'68 at 50
April 27, 2018 2:14 PM   Subscribe

The New York Review of Books reflects on the political events of 1968 and their legacy fifty years on: Power to the Imagination by Daniel Cohn-Bendit and Claus Leggewie; Enoch, Bageye and Me by Colin Grant; When the Communist Party Stopped a French Revolution by Mitchell Abidor. Also, from CNRS, an interview with historian Michelle Zancarini-Fournel: 1968: a Turning Point in History?
posted by sapagan (6 comments total) 14 users marked this as a favorite
 
Sous les pavés, la plage!
posted by TheWhiteSkull at 2:20 PM on April 27, 2018 [1 favorite]


I love the NYRB backward-look series, and '68 was a formative year for me, so I'm eating this up. That Abidor piece (and thanks for naming the authors!) changed the whole way I thought about France in that revolutionary year.
posted by languagehat at 3:41 PM on April 27, 2018 [1 favorite]

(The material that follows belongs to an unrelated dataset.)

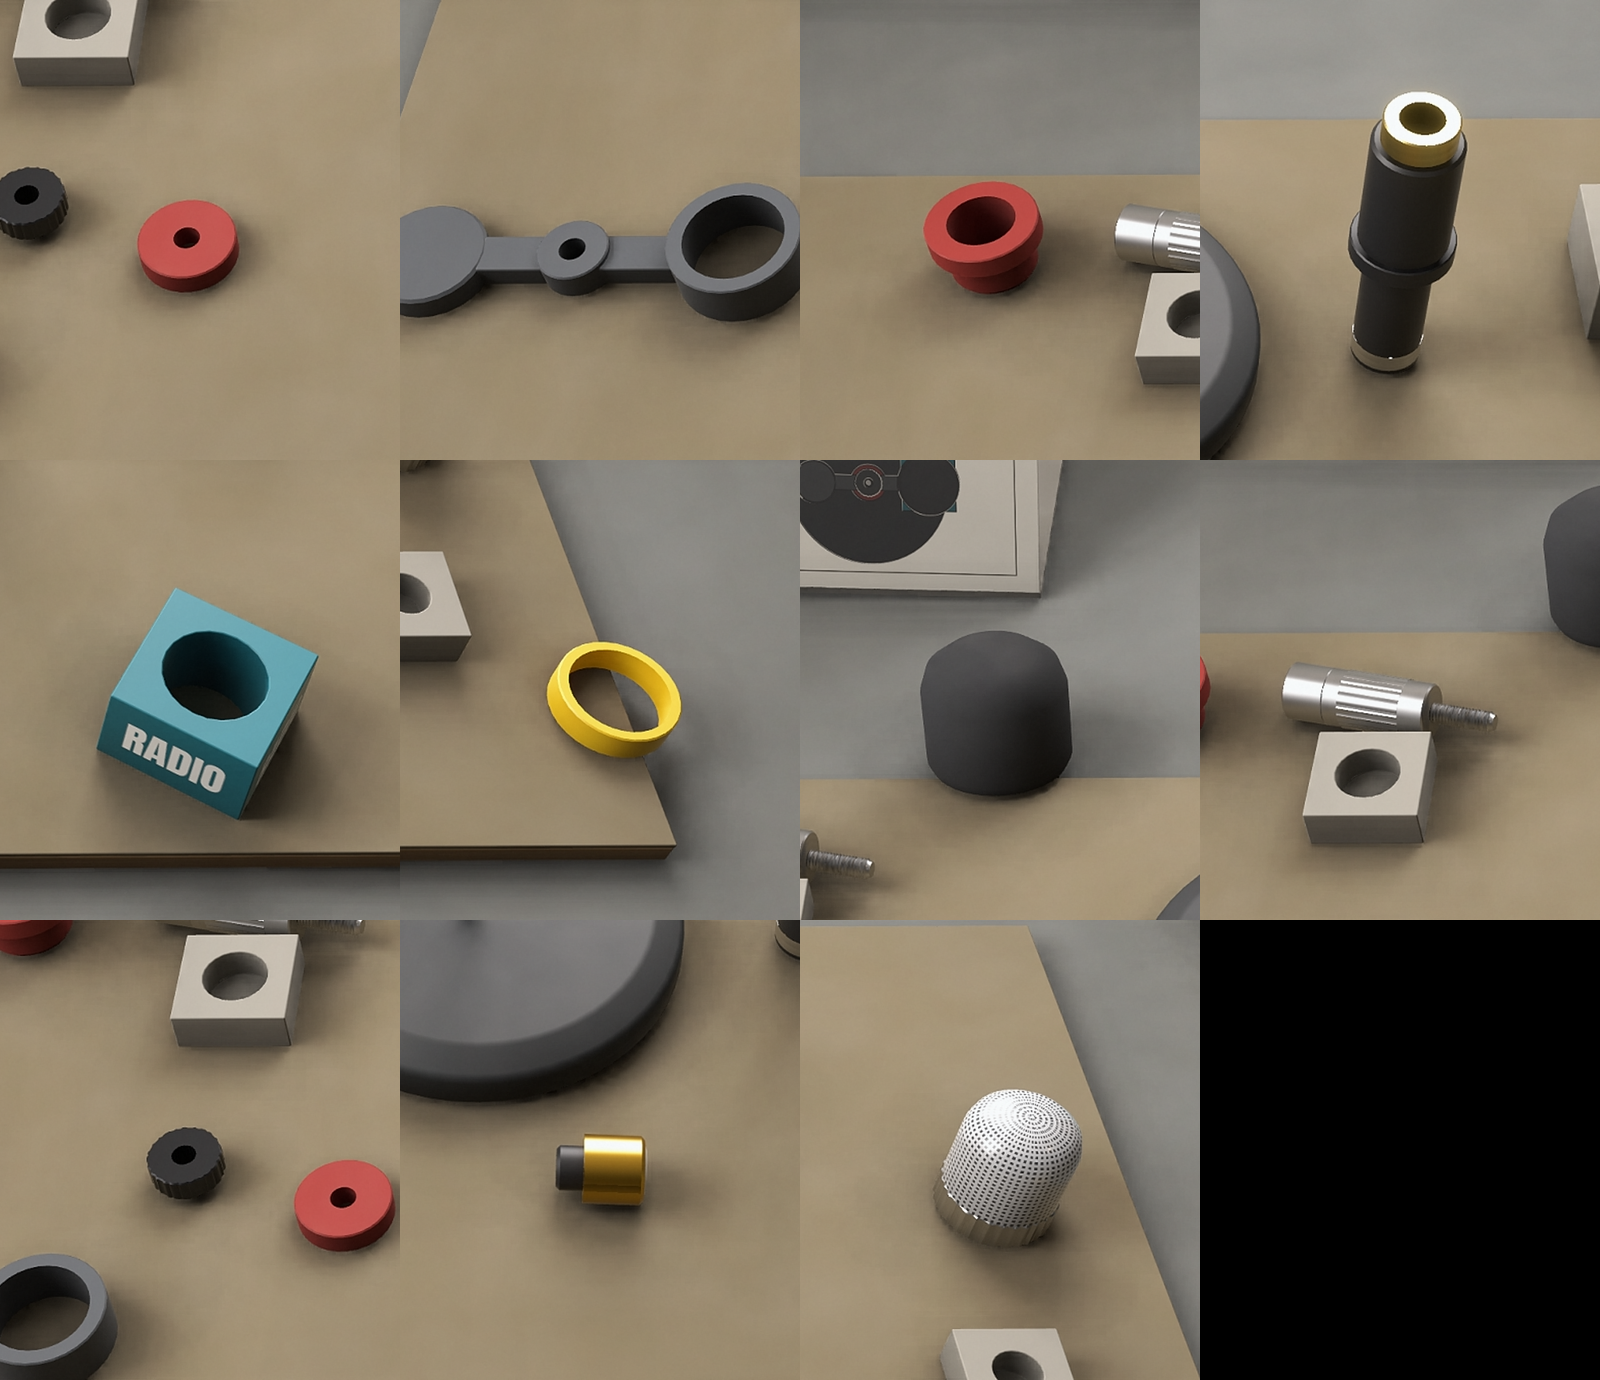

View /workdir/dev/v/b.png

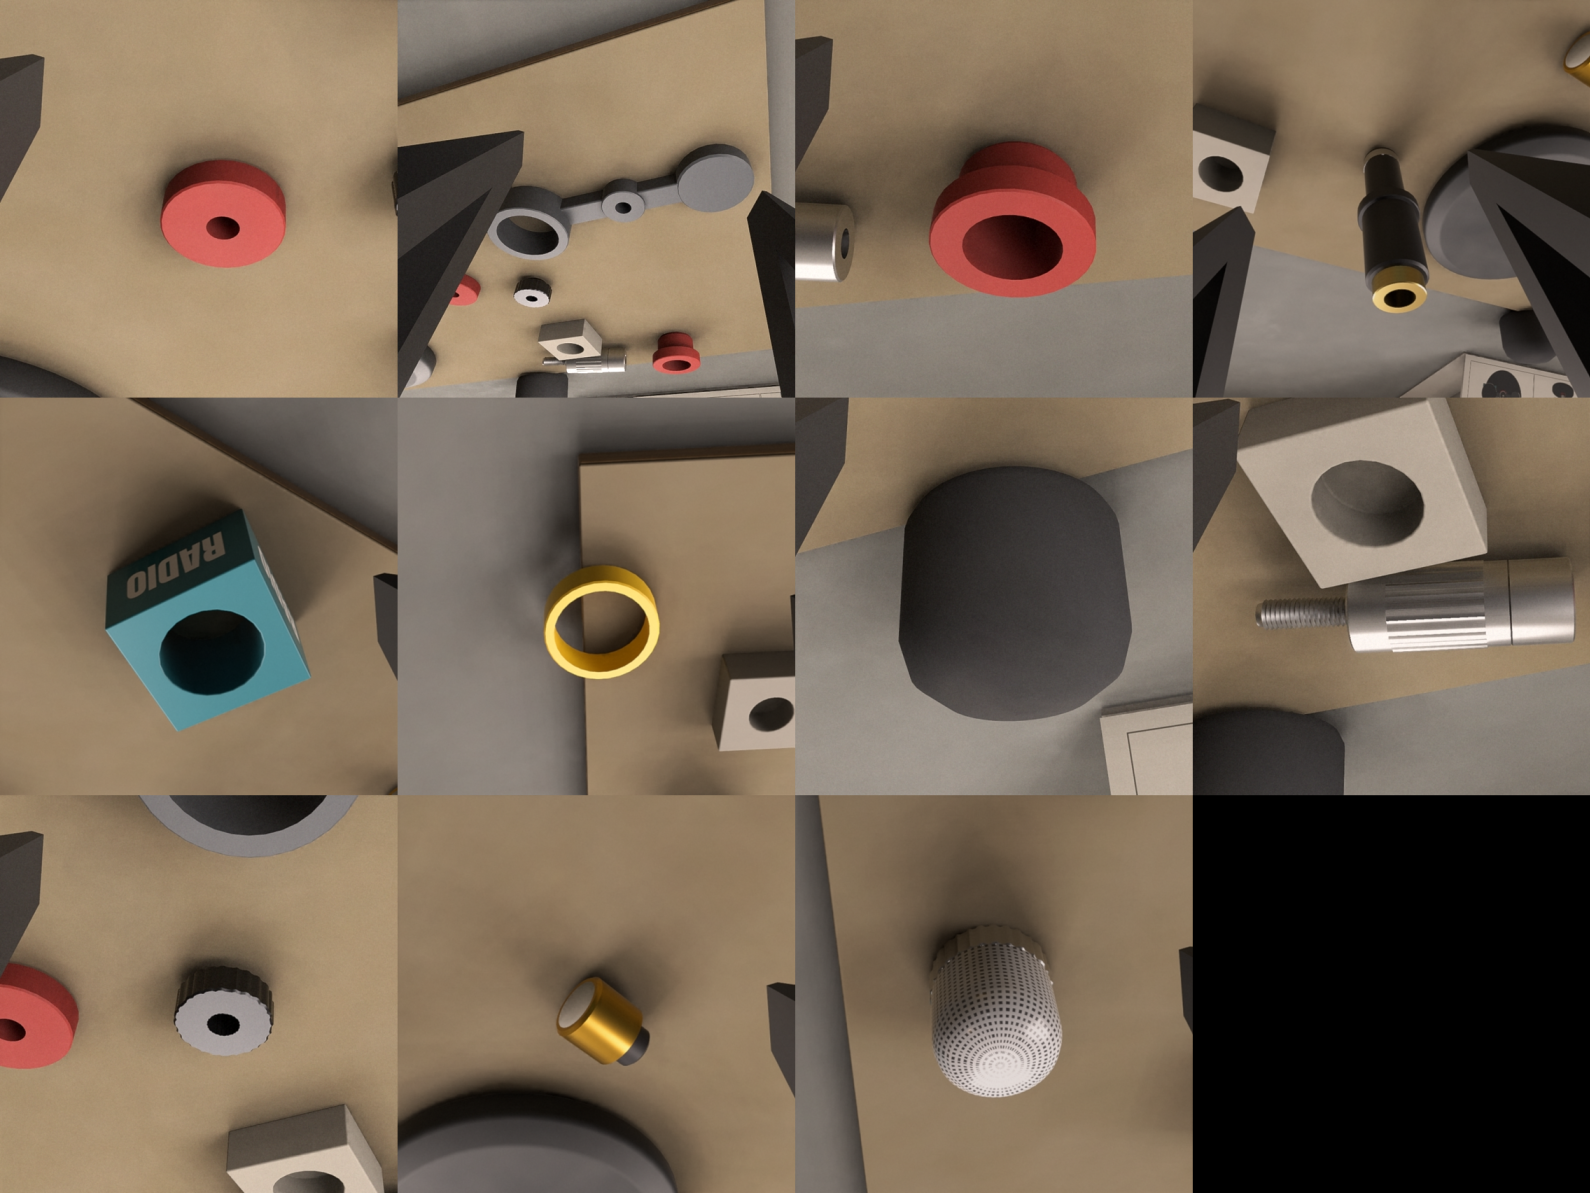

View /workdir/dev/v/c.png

Le patron a besoin de toi, tu n'as pas besoin de lui.

I was born in May of 1968. I maintain that some of that spirit resides within me, along with Camus’ invincible summer.
posted by sonascope at 6:56 PM on April 27, 2018


I asked the question mentioned in the last link; can 1789 and 1968 be compared, at university. 'Sure, just replace blocked streets and other stuff with sabers and hayforks.' Well ask a silly...but she said: "What else was happening that make these two dates in French history comparable" Great stuff was bandied about and "What else "Oh, that silence. i said,"It was happening almost everywhere "
posted by clavdivs at 7:06 PM on April 27, 2018 [2 favorites]


Very interesting.
(Not to downplay the focus on France, but it is also worth mentioning that Mark Rudd wrote about the Columbia University protests of '68 in the New York Times.)
posted by gudrun at 9:21 AM on April 28, 2018 [1 favorite]


Another important perspective on May ‘68 by Nabila Ramdani in The Guardian. Excerpt:
Examine the photographs and films of those who took to the streets, and you will see that they were overwhelmingly white. The leaders were predominantly middle class too, as were those who produced the music, poetry and other literature that sealed the 1968 myth.

Yes, workers from minority communities participated in the strikes that accompanied the rioting, but lack of identity papers often excluded them from the trade unions that joined the students. As today, many from immigrant backgrounds stayed away from officialdom because of the constant menace of deportation.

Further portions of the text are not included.